Coppola filmed Antoinette in the Palace of Versailles. Her cast wore the most exquisite attire befit for the king, queen and their royal company. She also included post-punk tracks from Siouxsie & The Banshees, New Order, Gang of Four, and more—bringing attachments of recent teenagers to the 18th-century.

Many were upset because Coppola (who herself comes from some major American lineage) inserted moments of pity for Antoinette for being thrust into Versailles at such a young age—even though she and Louis XVI ran France into a downward deficit they passed on to the lower classes. Antoinette was a teenager when tasked with ruling France. As such, she’d rather lounge about, throw a ball, and have all the fashionables. But—although it is gorgeous to look at—what makes Marie Antoinette one of the absolute best films of the last decade is Coppola’s ending. Louis XVI and Marie Antoinette are so isolated in opulence, and so oblivious to the plights of their countrymen, that even when the hoards of people with pitchforks and torches approach Versailles, we still don’t see them, we hear them while the rulers dine. Instead of showing them murdered, Coppola ends the film with images of turned over furniture and an abandoned Versailles. We never see a revolution because the king and queen were too distant from reality (and empathy) in that faraway palace.

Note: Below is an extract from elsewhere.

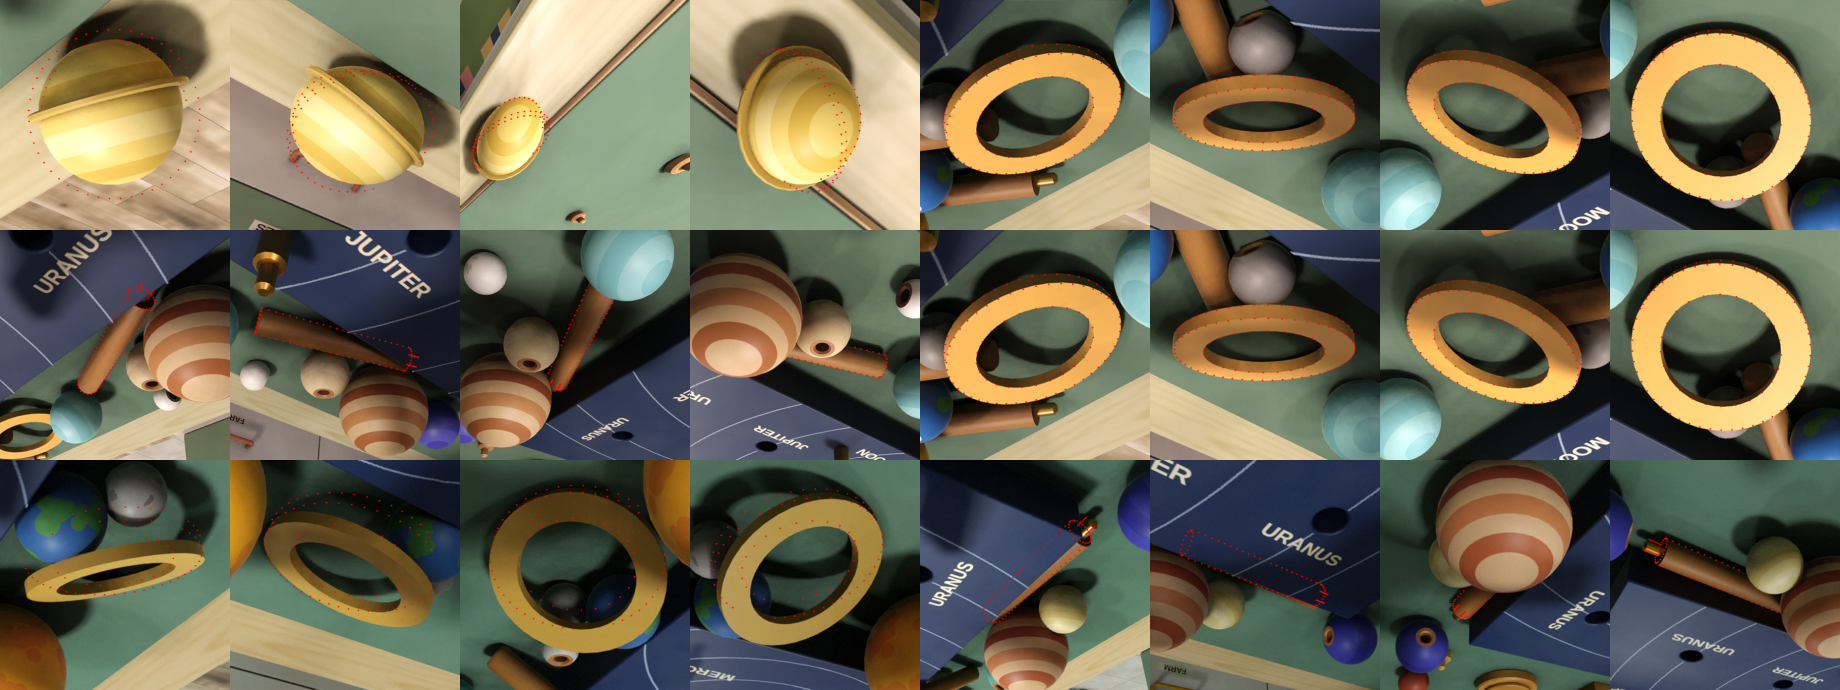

Witney Seibold’s Pick: Speed Racer (2008)

Warner Bros.

In the future, all movies will look like Wachowski Starship’s bizarre experimental blockbuster Speed Racer. The film, based on a corny anime series from the late 1960s, paints a future (or maybe just an alternate universe) wherein humans are named after their professions, every inanimate object (including clothing) is made of an unknown supershiny plasticine material, and everything is so brightly colored, it seems to shine with its own inner light. It’s a live-action film, but you wouldn’t know it from the ultra-electric-purples and aquamarine-orange-mauve-fuschia explosions of cartoony style drilling aggressively into your eyeballs.

If one sees the world as a place where style is constantly evolving into something ever more aggressive and increasingly infantilized, then Speed Racer doesn’t just predict the future of film, but the future of the way we will dress and communicate. Our visual art, our visual language, our very hearts and eyes and minds will eventually exist inside the cartoon universe. Our clothes, our smiles, and our tech will be easy to consume and easy to operate. There will be no room for subtlety, nuance, or anything besides the awesome, high-octane speed.

Hollywood has not produced a mainstream blockbuster as aggressively stylized – and, by extension, about style – as Speed Racer. This film is an abstract meditation on the extremes of style more than it is a story or a drama. Speed Racer takes everything we know about style, about filmmaking, about the very notion of color, and pushes it to its logical extreme… and then keeps on pushing. Is it a good film? That’s a matter of debate. Is it an important experiment? One of the most important of the decade.